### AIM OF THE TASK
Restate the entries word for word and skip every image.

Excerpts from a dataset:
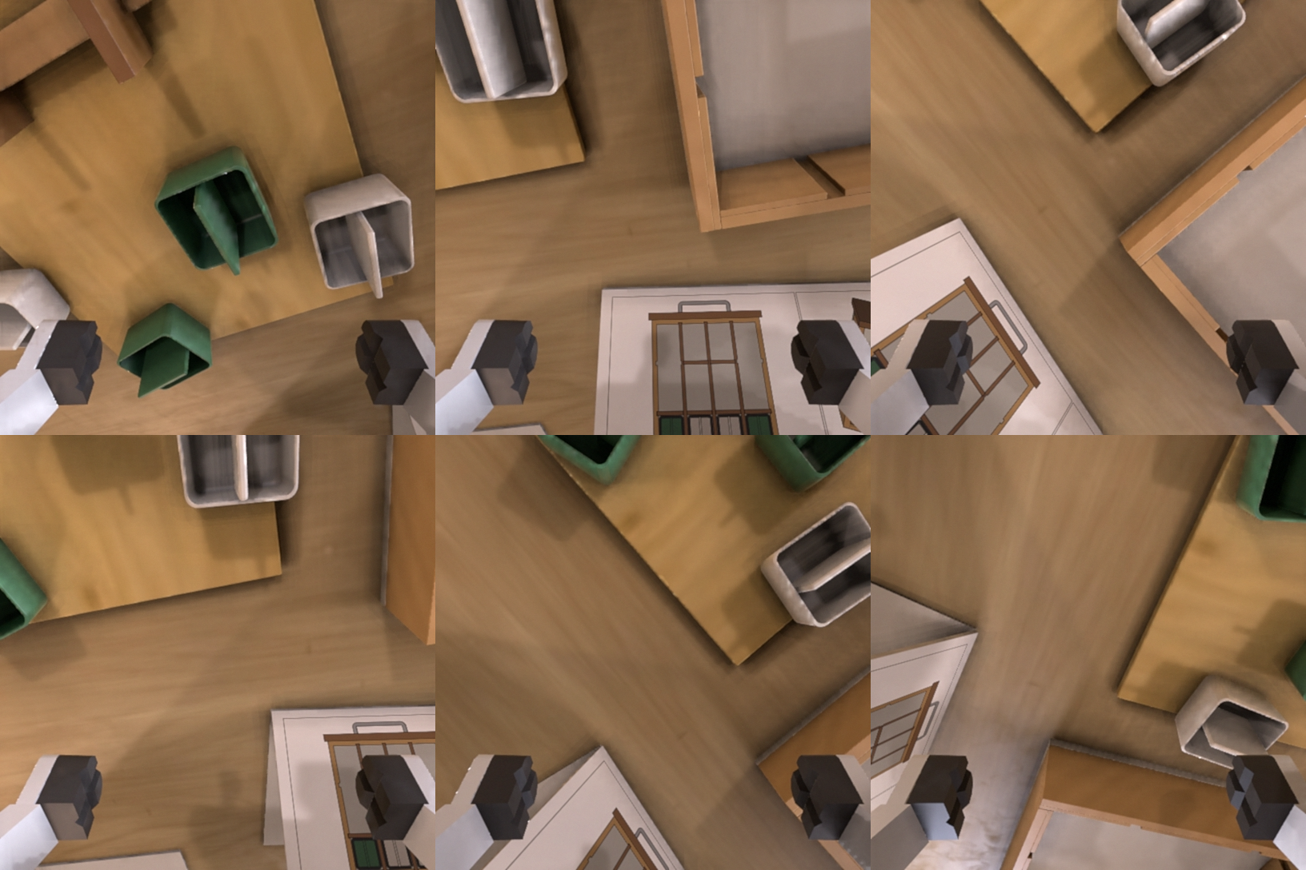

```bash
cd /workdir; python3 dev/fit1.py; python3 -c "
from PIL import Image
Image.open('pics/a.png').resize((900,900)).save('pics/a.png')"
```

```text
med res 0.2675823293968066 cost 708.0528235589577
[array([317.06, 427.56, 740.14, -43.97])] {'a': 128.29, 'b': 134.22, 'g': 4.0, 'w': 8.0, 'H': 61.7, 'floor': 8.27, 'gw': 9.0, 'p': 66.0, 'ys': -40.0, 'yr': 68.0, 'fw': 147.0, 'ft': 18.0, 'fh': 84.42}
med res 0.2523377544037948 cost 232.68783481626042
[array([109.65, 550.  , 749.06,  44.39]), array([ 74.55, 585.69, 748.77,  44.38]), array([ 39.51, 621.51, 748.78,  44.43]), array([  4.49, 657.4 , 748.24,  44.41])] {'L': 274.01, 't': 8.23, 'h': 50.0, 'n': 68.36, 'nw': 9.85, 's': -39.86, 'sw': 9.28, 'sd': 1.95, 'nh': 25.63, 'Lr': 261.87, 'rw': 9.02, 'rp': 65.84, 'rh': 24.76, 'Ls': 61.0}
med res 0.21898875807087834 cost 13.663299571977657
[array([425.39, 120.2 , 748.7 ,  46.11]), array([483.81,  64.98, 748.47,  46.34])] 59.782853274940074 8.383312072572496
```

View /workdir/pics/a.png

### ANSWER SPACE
```bash
cd /workdir; python3 dev/fit1.py; python3 -c "
from PIL import Image
Image.open('pics/a.png').resize((900,900)).save('pics/a.png')"
```

```text
med res 0.2675823293968066 cost 708.0528235589577
[array([317.06, 427.56, 740.14, -43.97])] {'a': 128.29, 'b': 134.22, 'g': 4.0, 'w': 8.0, 'H': 61.7, 'floor': 8.27, 'gw': 9.0, 'p': 66.0, 'ys': -40.0, 'yr': 68.0, 'fw': 147.0, 'ft': 18.0, 'fh': 84.42}
med res 0.2523377544037948 cost 232.68783481626042
[array([109.65, 550.  , 749.06,  44.39]), array([ 74.55, 585.69, 748.77,  44.38]), array([ 39.51, 621.51, 748.78,  44.43]), array([  4.49, 657.4 , 748.24,  44.41])] {'L': 274.01, 't': 8.23, 'h': 50.0, 'n': 68.36, 'nw': 9.85, 's': -39.86, 'sw': 9.28, 'sd': 1.95, 'nh': 25.63, 'Lr': 261.87, 'rw': 9.02, 'rp': 65.84, 'rh': 24.76, 'Ls': 61.0}
med res 0.21898875807087834 cost 13.663299571977657
[array([425.39, 120.2 , 748.7 ,  46.11]), array([483.81,  64.98, 748.47,  46.34])] 59.782853274940074 8.383312072572496
```

View /workdir/pics/a.png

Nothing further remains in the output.